The air along coastlines is being heavily polluted by hazardous levels
of nanoparticles from sea traffic, a new study has found.
Almost
half of the measured particles stem from sea traffic emissions, while
the rest is deemed to be mainly from cars but also biomass combustion,
industries and natural particles from the sea.
"This is the first
time an attempt has been made to estimate the proportion of
nanoparticles stemming from sea traffic. The different types of
nanoparticles have previously not been distinguished, but this new
method makes it possible", says Adam Kristensson, researcher in
Aerosol Technology at the Lund University Faculty of Engineering in
Sweden.
"Previously, we thought that land-based pollution from
northern European countries and emissions of natural particles from the
surface of the sea accounted for a much larger proportion", he says.
Nanoparticles
can be hazardous to our health as they, because of their small size,
can penetrate deeper into the lungs than larger particles contributing
to both cardiovascular and pulmonary diseases.
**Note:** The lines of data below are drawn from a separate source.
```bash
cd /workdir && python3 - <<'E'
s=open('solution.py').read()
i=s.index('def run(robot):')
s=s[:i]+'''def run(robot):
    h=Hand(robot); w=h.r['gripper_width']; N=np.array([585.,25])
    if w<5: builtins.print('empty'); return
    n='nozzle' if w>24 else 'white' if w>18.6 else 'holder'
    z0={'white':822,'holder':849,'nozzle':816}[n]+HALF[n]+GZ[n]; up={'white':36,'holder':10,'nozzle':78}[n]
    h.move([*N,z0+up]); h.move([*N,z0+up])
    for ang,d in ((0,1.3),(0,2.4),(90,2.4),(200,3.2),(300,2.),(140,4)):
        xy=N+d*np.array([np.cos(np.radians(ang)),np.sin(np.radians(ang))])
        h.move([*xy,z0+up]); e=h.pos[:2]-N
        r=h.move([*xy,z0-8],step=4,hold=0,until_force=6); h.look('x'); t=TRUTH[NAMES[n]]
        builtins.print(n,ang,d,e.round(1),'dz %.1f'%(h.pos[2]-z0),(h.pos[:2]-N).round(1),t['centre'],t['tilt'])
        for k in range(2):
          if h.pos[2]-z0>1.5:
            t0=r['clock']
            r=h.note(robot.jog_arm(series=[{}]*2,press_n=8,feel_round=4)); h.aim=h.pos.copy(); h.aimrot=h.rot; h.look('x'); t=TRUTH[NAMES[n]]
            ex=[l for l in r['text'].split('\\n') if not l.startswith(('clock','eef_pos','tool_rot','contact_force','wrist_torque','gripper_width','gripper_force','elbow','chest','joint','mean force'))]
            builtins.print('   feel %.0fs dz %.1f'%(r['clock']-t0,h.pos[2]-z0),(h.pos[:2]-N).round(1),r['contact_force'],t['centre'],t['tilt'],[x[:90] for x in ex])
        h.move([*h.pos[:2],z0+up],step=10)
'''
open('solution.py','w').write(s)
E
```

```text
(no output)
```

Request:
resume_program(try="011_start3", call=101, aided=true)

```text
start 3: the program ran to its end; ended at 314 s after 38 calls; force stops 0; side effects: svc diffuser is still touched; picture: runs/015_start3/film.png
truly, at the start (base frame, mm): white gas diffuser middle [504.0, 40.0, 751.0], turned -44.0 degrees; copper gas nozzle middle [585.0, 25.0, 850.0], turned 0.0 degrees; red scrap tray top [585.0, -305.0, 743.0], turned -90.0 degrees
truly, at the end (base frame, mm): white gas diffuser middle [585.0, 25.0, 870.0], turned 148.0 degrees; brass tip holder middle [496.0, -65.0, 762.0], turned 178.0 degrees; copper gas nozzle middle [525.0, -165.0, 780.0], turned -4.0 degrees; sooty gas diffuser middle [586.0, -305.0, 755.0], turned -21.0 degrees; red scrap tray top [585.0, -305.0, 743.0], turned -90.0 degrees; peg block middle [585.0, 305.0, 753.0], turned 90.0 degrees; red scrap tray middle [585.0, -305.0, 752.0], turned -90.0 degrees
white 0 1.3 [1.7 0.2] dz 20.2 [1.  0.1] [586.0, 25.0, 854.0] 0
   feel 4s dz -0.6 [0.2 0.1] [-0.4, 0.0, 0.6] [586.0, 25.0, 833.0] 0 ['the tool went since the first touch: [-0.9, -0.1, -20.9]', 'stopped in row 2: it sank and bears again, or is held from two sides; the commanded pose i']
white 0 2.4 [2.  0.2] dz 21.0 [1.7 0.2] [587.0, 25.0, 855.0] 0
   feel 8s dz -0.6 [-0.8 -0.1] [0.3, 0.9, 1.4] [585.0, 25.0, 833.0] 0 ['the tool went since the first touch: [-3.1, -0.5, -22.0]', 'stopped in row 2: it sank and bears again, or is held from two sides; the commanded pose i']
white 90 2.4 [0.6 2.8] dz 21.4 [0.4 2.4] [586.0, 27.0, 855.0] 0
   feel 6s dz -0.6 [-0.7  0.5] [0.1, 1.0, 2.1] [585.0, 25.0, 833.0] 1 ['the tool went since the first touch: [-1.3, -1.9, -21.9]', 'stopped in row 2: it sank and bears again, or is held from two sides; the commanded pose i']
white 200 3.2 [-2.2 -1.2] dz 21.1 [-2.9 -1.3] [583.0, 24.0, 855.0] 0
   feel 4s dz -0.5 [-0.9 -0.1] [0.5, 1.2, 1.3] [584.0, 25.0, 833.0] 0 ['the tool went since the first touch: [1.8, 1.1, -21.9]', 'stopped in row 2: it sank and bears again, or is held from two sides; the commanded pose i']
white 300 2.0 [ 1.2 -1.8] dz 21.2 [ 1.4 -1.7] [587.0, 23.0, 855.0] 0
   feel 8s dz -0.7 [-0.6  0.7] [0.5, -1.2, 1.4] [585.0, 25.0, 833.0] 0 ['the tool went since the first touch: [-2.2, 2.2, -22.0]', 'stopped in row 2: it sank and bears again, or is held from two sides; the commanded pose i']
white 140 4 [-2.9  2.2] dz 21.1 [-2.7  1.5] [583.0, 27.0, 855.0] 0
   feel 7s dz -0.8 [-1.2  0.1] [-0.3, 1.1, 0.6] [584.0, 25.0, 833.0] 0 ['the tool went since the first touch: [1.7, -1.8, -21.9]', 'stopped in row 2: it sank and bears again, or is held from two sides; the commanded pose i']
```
A cubic centimetre can
contain several thousand nanoparticles.
To arrive at these
results, he and his colleagues have studied the air flow from their
measuring station in southern Sweden as it passes over the Baltic Sea,
all the way to the measuring station on the Lithuanian coast. The wind
often travels towards the east, and the particles can
travel long
distances before they are trapped in our lungs or washed away by the
rain. They have also studied the air flow from a station in the Finnish
archipelago towards the Lithuanian station.